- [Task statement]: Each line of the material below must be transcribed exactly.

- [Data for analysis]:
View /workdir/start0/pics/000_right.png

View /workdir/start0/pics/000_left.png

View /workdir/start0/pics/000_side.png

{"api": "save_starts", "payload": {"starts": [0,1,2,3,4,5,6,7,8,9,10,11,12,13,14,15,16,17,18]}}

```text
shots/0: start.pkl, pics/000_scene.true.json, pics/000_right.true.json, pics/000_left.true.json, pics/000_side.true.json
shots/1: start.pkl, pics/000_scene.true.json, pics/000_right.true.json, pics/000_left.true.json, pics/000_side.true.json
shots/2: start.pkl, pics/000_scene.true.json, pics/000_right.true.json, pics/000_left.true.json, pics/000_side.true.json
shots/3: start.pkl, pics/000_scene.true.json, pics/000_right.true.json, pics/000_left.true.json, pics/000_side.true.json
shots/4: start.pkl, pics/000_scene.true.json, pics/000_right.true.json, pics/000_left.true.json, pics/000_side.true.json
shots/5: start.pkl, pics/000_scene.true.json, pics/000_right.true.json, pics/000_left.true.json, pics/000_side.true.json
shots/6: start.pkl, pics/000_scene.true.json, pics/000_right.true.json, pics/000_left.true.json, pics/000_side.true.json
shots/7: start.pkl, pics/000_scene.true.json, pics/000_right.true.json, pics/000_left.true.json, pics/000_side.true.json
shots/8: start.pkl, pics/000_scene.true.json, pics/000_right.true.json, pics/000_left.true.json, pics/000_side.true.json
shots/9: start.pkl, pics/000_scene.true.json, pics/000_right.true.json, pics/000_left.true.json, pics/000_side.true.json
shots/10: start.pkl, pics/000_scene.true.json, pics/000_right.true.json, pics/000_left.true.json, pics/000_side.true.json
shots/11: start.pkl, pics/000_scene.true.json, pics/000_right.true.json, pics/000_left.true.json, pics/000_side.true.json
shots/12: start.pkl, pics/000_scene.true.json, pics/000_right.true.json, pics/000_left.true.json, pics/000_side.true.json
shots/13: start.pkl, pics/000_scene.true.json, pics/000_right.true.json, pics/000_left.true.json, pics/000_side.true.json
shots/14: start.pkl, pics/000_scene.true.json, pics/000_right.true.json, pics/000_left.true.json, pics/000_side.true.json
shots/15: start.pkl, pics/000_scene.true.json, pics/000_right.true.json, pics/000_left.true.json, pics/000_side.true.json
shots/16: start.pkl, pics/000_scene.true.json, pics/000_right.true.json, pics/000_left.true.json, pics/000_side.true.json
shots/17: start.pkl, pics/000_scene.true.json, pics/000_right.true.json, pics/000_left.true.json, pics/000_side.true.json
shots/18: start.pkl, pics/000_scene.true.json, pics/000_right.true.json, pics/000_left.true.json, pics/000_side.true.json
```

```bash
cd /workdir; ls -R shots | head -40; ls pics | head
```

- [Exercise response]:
View /workdir/start0/pics/000_right.png

View /workdir/start0/pics/000_left.png

View /workdir/start0/pics/000_side.png

{"api": "save_starts", "payload": {"starts": [0,1,2,3,4,5,6,7,8,9,10,11,12,13,14,15,16,17,18]}}

```text
shots/0: start.pkl, pics/000_scene.true.json, pics/000_right.true.json, pics/000_left.true.json, pics/000_side.true.json
shots/1: start.pkl, pics/000_scene.true.json, pics/000_right.true.json, pics/000_left.true.json, pics/000_side.true.json
shots/2: start.pkl, pics/000_scene.true.json, pics/000_right.true.json, pics/000_left.true.json, pics/000_side.true.json
shots/3: start.pkl, pics/000_scene.true.json, pics/000_right.true.json, pics/000_left.true.json, pics/000_side.true.json
shots/4: start.pkl, pics/000_scene.true.json, pics/000_right.true.json, pics/000_left.true.json, pics/000_side.true.json
shots/5: start.pkl, pics/000_scene.true.json, pics/000_right.true.json, pics/000_left.true.json, pics/000_side.true.json
shots/6: start.pkl, pics/000_scene.true.json, pics/000_right.true.json, pics/000_left.true.json, pics/000_side.true.json
shots/7: start.pkl, pics/000_scene.true.json, pics/000_right.true.json, pics/000_left.true.json, pics/000_side.true.json
shots/8: start.pkl, pics/000_scene.true.json, pics/000_right.true.json, pics/000_left.true.json, pics/000_side.true.json
shots/9: start.pkl, pics/000_scene.true.json, pics/000_right.true.json, pics/000_left.true.json, pics/000_side.true.json
shots/10: start.pkl, pics/000_scene.true.json, pics/000_right.true.json, pics/000_left.true.json, pics/000_side.true.json
shots/11: start.pkl, pics/000_scene.true.json, pics/000_right.true.json, pics/000_left.true.json, pics/000_side.true.json
shots/12: start.pkl, pics/000_scene.true.json, pics/000_right.true.json, pics/000_left.true.json, pics/000_side.true.json
shots/13: start.pkl, pics/000_scene.true.json, pics/000_right.true.json, pics/000_left.true.json, pics/000_side.true.json
shots/14: start.pkl, pics/000_scene.true.json, pics/000_right.true.json, pics/000_left.true.json, pics/000_side.true.json
shots/15: start.pkl, pics/000_scene.true.json, pics/000_right.true.json, pics/000_left.true.json, pics/000_side.true.json
shots/16: start.pkl, pics/000_scene.true.json, pics/000_right.true.json, pics/000_left.true.json, pics/000_side.true.json
shots/17: start.pkl, pics/000_scene.true.json, pics/000_right.true.json, pics/000_left.true.json, pics/000_side.true.json
shots/18: start.pkl, pics/000_scene.true.json, pics/000_right.true.json, pics/000_left.true.json, pics/000_side.true.json
```

```bash
cd /workdir; ls -R shots | head -40; ls pics | head
```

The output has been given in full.